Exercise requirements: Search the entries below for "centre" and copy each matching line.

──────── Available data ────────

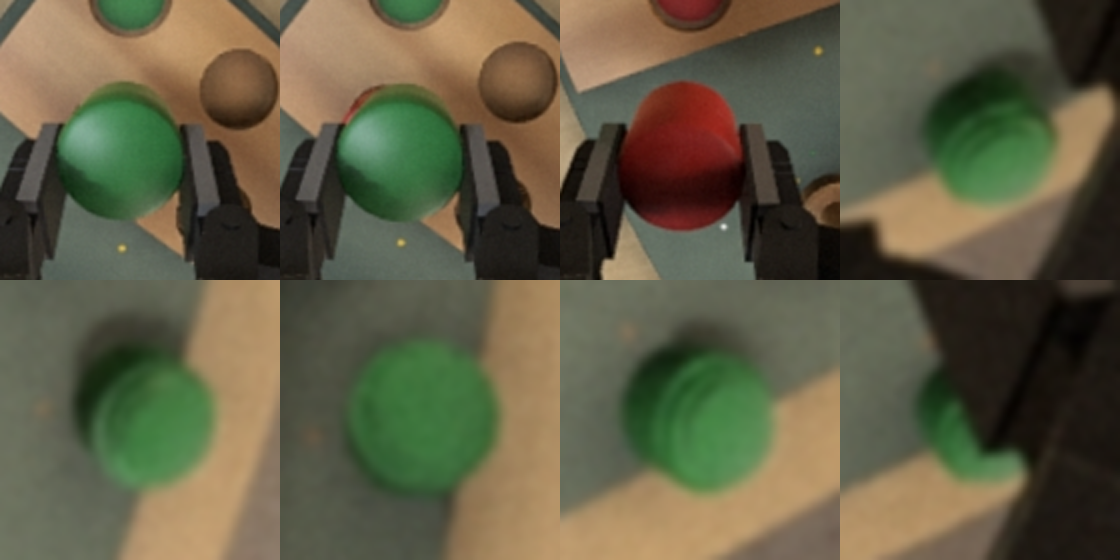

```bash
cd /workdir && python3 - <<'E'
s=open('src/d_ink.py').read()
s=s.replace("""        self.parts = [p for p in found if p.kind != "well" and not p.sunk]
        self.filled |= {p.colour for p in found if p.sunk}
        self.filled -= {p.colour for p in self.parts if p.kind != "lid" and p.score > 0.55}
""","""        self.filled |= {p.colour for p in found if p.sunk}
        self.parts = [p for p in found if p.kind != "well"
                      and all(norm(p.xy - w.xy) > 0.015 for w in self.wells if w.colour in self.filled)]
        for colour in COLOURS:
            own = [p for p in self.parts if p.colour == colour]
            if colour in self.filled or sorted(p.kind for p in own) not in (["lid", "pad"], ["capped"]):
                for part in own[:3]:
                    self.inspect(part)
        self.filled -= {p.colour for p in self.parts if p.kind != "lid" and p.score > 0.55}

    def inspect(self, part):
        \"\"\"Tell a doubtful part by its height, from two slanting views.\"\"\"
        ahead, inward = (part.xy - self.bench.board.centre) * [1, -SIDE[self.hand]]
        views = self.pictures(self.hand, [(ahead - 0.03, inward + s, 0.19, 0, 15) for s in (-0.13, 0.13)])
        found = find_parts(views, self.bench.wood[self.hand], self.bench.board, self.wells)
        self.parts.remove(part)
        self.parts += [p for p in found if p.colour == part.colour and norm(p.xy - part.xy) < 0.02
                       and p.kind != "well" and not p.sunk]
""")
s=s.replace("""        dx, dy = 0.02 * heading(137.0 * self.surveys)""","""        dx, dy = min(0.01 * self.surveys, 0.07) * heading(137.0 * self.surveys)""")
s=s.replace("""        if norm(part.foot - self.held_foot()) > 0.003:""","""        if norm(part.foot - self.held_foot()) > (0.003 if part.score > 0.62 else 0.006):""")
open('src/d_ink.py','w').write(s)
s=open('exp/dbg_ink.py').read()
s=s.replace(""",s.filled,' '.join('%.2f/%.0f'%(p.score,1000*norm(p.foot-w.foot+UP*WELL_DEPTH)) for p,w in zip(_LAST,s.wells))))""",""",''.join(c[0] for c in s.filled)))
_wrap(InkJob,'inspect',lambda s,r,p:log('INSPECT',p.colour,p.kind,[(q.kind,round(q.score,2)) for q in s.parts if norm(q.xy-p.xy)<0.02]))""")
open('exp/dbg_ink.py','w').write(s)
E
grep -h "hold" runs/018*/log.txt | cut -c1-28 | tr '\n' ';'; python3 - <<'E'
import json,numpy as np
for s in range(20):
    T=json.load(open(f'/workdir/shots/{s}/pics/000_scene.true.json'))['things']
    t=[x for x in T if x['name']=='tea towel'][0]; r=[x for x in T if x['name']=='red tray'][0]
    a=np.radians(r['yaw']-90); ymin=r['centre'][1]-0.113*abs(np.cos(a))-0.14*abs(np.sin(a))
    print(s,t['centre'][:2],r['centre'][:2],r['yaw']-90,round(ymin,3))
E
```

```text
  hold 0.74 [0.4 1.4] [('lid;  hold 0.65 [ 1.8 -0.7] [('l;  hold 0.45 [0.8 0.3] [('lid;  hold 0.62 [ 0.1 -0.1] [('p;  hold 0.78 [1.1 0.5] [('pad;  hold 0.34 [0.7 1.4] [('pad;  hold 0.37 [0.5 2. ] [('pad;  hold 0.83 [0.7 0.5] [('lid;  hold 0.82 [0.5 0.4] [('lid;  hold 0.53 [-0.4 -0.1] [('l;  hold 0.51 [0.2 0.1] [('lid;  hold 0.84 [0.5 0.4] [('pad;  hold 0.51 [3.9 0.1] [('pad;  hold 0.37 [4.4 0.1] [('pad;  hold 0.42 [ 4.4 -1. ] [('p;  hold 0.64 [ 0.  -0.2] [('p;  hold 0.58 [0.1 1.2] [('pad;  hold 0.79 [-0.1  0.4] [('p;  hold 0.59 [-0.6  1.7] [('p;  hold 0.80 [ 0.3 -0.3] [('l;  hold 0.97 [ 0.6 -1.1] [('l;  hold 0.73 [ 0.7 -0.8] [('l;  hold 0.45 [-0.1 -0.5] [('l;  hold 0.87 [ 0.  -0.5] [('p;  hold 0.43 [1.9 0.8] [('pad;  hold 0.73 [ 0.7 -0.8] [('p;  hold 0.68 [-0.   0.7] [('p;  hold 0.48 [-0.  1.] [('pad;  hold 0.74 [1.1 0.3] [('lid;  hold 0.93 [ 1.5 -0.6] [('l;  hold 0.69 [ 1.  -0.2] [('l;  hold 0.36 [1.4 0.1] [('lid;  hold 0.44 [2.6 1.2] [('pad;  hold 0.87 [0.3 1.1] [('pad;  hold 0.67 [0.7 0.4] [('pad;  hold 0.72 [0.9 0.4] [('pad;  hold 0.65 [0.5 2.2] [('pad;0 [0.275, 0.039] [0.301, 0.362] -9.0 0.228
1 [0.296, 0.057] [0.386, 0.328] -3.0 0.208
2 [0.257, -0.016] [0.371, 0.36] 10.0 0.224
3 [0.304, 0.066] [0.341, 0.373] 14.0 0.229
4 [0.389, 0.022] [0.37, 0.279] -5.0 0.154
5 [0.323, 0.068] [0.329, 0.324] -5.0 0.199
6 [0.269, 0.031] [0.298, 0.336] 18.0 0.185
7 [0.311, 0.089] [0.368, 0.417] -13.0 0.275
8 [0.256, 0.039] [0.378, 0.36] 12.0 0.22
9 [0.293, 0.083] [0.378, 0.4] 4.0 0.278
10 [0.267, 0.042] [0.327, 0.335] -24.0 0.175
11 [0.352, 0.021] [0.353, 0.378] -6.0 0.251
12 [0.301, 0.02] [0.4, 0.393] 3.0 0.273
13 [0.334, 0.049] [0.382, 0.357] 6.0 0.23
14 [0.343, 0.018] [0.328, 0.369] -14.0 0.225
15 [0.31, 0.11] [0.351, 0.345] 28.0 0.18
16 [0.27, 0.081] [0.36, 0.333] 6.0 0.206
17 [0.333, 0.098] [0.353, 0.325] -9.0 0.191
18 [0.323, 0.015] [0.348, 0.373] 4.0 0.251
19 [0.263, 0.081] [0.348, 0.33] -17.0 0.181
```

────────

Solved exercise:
        ahead, inward = (part.xy - self.bench.board.centre) * [1, -SIDE[self.hand]]
    a=np.radians(r['yaw']-90); ymin=r['centre'][1]-0.113*abs(np.cos(a))-0.14*abs(np.sin(a))
    print(s,t['centre'][:2],r['centre'][:2],r['yaw']-90,round(ymin,3))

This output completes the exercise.